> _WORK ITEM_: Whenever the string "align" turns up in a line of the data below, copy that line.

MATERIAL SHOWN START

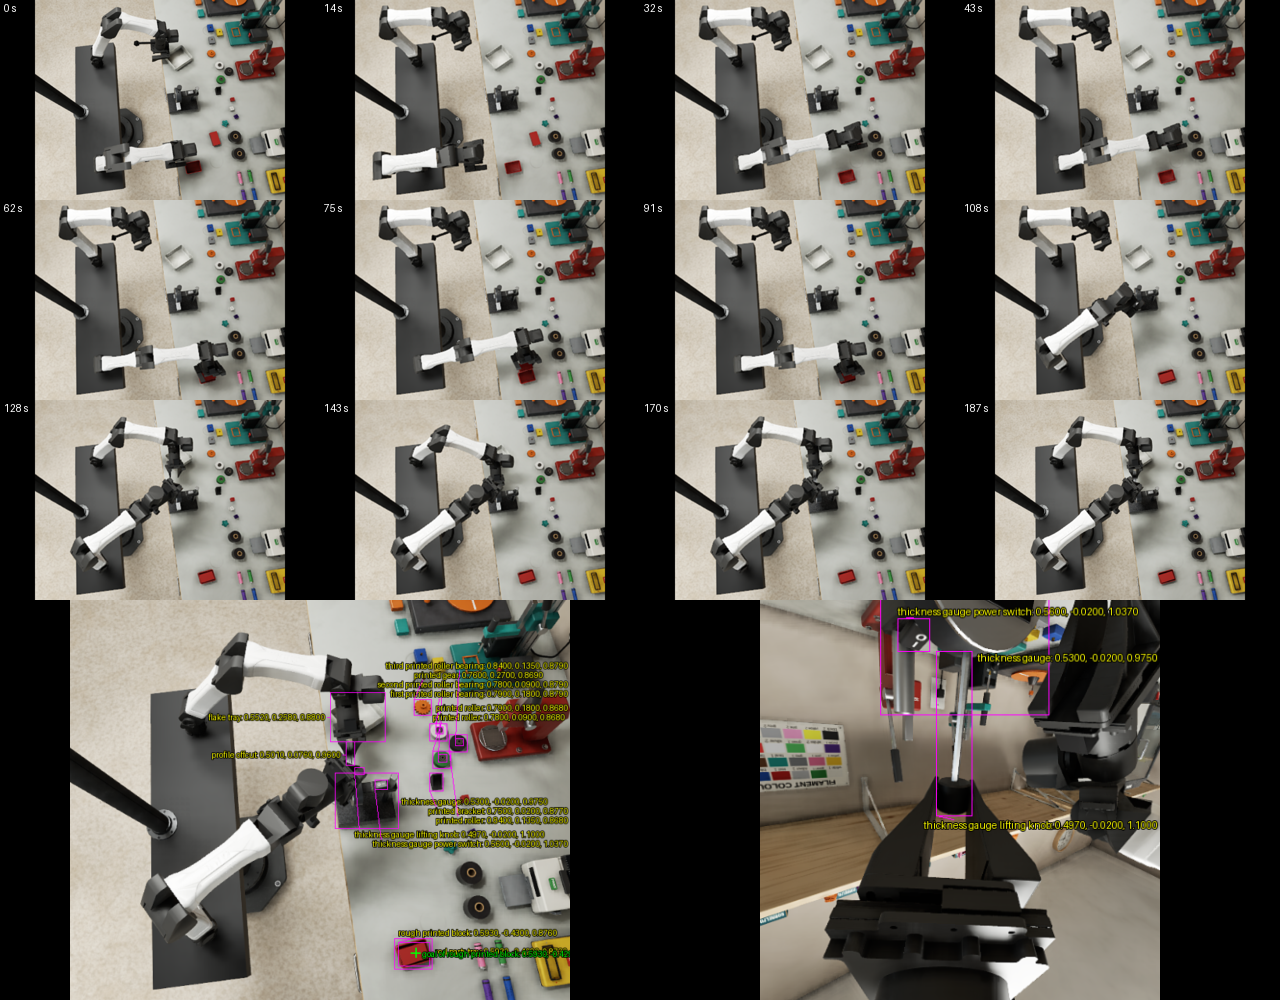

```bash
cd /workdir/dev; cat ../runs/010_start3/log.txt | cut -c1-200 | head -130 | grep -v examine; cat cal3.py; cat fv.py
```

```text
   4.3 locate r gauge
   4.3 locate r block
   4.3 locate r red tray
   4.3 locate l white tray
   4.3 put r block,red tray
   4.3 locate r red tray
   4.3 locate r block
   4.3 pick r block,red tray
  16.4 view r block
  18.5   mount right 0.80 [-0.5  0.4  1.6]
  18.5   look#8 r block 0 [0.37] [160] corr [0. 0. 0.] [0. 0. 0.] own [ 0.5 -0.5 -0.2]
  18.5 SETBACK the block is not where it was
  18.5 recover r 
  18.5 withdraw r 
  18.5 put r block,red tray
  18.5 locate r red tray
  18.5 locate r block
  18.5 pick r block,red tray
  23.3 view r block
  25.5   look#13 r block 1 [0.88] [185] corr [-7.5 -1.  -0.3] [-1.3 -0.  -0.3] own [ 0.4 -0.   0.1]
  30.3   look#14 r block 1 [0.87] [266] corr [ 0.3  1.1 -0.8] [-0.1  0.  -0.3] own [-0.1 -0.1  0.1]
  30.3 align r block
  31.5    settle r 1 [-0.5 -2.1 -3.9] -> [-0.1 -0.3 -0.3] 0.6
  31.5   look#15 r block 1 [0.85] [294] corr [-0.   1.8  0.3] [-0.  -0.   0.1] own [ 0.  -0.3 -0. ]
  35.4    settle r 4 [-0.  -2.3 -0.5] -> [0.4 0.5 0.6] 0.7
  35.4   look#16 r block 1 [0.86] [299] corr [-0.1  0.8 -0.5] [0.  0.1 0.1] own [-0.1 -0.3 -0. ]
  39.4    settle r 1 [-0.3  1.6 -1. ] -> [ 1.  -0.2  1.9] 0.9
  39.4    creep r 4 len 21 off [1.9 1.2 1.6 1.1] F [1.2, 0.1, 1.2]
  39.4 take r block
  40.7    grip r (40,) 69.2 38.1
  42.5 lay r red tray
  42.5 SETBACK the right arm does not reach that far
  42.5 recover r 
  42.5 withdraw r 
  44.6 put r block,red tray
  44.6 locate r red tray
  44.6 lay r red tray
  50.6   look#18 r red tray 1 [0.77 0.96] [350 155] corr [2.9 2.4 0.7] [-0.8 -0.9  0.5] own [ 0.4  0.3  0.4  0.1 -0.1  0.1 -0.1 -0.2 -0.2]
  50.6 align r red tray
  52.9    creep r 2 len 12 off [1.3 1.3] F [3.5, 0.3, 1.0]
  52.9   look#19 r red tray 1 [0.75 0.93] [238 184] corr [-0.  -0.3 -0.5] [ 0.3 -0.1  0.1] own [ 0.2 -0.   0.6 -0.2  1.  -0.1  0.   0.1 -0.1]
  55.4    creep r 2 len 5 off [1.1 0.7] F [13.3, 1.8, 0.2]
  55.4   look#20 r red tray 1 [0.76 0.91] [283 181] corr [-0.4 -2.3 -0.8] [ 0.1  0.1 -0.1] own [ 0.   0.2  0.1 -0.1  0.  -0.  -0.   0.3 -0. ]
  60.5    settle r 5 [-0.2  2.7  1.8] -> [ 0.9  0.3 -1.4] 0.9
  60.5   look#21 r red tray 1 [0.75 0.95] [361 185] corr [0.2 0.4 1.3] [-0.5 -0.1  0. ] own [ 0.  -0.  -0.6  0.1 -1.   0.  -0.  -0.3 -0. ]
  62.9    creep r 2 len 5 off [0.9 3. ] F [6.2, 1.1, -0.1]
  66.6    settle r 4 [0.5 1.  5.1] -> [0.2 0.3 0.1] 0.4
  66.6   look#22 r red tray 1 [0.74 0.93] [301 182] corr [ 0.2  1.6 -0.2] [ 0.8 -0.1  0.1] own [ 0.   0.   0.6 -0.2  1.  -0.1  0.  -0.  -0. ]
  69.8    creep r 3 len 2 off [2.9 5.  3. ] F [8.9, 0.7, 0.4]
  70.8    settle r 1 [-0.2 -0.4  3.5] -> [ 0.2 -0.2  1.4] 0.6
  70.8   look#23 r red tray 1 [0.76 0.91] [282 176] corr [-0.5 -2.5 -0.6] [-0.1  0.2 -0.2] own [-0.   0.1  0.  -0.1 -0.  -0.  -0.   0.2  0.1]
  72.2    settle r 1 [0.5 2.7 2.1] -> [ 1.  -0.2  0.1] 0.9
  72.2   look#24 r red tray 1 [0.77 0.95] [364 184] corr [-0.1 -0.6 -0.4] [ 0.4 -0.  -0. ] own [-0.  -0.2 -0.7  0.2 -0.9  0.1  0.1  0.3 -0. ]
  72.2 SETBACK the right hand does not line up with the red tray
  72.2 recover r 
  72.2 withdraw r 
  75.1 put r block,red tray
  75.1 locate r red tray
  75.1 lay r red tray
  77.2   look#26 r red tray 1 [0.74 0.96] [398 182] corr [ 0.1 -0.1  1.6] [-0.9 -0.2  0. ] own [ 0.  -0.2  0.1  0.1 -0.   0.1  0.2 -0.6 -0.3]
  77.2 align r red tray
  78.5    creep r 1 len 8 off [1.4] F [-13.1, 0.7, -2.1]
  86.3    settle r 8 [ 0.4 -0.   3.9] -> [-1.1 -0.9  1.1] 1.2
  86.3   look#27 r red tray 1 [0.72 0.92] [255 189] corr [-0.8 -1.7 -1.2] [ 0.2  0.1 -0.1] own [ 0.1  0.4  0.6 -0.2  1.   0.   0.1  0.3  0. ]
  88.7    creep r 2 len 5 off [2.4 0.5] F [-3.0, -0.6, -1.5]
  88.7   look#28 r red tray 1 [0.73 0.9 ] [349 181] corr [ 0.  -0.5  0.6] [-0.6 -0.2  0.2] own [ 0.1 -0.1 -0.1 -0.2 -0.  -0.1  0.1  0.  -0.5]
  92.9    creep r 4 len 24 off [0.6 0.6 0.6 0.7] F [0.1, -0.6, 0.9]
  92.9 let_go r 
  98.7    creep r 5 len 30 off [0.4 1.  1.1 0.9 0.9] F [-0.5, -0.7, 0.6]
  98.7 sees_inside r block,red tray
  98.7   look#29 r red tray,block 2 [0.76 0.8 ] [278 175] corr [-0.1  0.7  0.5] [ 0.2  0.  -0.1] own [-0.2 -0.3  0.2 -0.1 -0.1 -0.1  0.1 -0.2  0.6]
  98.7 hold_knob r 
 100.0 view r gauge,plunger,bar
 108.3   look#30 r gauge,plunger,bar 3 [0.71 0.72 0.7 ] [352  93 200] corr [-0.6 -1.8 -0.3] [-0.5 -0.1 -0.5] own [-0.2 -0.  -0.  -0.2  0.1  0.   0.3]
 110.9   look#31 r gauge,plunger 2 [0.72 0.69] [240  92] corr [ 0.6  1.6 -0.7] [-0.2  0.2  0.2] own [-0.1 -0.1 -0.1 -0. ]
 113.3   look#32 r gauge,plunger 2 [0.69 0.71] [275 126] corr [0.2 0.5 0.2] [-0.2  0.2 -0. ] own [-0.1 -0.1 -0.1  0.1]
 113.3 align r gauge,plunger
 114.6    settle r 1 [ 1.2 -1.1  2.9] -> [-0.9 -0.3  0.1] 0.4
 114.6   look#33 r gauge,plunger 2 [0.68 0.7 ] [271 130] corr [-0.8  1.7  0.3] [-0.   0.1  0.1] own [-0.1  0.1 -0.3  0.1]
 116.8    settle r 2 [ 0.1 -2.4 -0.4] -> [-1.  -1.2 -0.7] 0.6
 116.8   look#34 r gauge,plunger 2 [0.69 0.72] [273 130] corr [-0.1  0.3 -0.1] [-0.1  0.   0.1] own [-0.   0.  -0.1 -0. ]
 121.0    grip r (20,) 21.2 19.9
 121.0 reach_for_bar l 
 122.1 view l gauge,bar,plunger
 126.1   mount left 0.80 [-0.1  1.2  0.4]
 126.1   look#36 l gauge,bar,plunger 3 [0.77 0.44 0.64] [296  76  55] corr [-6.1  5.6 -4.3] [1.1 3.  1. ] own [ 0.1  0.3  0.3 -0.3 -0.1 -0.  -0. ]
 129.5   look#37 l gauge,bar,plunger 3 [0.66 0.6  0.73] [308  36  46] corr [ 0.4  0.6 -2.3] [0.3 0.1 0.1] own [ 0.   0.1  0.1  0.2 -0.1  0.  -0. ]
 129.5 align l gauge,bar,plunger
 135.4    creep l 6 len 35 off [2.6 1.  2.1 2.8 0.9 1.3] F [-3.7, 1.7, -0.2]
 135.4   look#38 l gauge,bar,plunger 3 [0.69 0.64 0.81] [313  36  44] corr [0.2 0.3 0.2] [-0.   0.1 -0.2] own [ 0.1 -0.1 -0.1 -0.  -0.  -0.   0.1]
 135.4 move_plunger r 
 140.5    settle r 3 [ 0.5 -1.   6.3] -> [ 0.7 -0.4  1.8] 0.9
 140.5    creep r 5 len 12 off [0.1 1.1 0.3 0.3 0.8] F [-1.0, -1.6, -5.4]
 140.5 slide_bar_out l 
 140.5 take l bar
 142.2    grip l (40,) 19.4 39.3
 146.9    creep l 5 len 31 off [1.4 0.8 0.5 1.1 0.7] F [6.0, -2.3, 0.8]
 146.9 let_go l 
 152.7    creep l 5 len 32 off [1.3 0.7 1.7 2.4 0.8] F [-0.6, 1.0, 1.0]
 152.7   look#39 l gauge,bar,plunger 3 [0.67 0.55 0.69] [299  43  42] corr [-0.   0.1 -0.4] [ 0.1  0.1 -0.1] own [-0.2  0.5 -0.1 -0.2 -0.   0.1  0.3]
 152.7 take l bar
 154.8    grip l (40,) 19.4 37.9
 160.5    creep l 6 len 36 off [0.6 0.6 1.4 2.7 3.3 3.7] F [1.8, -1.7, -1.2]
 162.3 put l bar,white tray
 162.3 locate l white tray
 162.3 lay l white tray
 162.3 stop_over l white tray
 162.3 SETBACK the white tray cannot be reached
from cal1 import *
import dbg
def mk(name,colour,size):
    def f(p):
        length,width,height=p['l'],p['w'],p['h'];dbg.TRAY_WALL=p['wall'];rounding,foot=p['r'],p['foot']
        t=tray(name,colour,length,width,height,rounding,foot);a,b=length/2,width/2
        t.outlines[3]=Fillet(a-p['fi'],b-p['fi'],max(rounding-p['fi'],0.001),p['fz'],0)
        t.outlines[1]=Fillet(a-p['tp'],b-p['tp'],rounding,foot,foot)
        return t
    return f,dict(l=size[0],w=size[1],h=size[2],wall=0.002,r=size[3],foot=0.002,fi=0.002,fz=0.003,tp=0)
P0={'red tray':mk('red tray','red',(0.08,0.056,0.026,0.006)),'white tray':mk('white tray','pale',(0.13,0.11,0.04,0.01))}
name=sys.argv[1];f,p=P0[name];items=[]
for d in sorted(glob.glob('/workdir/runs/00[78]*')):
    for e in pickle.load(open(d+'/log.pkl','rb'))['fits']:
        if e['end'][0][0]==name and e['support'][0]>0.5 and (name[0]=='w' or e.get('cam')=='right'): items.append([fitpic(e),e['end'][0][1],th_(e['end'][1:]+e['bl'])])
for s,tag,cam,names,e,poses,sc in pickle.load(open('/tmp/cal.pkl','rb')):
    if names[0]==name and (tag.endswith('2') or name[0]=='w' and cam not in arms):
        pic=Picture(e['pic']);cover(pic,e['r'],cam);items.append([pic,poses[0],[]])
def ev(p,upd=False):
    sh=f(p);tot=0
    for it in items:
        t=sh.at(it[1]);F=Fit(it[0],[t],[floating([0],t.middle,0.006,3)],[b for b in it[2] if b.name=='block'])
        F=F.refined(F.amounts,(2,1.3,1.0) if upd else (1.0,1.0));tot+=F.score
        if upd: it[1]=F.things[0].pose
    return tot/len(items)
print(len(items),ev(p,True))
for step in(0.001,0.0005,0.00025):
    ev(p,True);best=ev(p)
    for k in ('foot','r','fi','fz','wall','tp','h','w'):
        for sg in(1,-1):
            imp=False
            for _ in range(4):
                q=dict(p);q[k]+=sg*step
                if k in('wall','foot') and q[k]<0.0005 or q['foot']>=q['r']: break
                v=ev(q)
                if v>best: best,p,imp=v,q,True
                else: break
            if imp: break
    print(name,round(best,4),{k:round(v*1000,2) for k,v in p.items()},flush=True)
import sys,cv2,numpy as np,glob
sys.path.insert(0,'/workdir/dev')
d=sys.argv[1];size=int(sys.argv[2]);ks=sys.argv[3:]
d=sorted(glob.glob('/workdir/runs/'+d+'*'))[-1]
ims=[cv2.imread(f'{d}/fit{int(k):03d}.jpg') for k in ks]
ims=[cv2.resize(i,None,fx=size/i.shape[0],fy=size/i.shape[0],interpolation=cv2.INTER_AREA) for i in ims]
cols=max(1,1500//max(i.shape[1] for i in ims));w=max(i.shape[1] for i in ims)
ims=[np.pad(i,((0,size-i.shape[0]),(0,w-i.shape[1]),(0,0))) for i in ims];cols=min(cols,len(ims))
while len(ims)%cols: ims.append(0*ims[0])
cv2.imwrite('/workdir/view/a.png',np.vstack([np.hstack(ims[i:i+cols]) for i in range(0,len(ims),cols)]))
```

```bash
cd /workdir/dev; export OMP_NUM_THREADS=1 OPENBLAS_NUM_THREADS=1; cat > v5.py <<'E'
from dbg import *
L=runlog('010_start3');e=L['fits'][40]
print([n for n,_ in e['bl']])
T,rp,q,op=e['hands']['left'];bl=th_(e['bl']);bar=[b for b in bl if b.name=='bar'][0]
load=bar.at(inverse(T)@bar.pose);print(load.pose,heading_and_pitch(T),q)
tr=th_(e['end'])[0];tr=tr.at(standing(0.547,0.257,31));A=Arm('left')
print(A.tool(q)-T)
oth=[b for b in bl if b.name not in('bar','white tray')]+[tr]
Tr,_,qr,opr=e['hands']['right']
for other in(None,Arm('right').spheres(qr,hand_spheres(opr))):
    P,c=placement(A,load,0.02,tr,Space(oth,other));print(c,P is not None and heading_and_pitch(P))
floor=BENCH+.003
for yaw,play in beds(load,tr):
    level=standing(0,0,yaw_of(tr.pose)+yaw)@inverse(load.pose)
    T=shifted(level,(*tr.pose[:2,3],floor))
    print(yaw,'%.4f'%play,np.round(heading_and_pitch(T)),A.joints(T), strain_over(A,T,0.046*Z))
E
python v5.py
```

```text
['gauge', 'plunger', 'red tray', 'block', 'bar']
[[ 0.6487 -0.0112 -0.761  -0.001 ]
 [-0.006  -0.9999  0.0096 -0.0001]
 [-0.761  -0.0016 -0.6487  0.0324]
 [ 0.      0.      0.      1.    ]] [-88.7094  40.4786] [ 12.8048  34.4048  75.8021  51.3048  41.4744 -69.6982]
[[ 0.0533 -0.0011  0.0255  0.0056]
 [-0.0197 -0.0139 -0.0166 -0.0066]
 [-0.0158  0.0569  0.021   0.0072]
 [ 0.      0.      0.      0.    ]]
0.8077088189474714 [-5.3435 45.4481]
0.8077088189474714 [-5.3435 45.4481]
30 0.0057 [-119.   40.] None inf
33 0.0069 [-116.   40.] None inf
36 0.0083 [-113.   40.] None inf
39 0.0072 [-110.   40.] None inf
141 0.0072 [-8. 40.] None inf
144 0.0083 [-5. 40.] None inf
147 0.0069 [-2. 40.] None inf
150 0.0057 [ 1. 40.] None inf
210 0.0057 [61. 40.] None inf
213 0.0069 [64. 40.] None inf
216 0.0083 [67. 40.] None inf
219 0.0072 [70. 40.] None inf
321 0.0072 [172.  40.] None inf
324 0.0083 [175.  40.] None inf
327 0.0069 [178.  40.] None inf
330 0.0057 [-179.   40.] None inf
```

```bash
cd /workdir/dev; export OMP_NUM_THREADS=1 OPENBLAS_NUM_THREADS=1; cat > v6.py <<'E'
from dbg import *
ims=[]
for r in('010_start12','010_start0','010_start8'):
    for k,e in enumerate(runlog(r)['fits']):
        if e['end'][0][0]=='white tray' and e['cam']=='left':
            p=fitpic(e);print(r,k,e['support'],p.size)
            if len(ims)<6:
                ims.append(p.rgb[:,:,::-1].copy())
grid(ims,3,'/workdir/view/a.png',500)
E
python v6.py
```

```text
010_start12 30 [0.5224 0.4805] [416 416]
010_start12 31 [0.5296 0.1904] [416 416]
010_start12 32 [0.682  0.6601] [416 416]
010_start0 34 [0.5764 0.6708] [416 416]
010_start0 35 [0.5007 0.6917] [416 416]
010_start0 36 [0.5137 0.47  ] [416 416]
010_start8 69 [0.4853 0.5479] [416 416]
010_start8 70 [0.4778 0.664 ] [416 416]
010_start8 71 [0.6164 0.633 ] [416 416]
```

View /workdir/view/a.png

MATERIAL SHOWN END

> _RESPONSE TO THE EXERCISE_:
  30.3 align r block
  50.6 align r red tray
  77.2 align r red tray
 113.3 align r gauge,plunger
 129.5 align l gauge,bar,plunger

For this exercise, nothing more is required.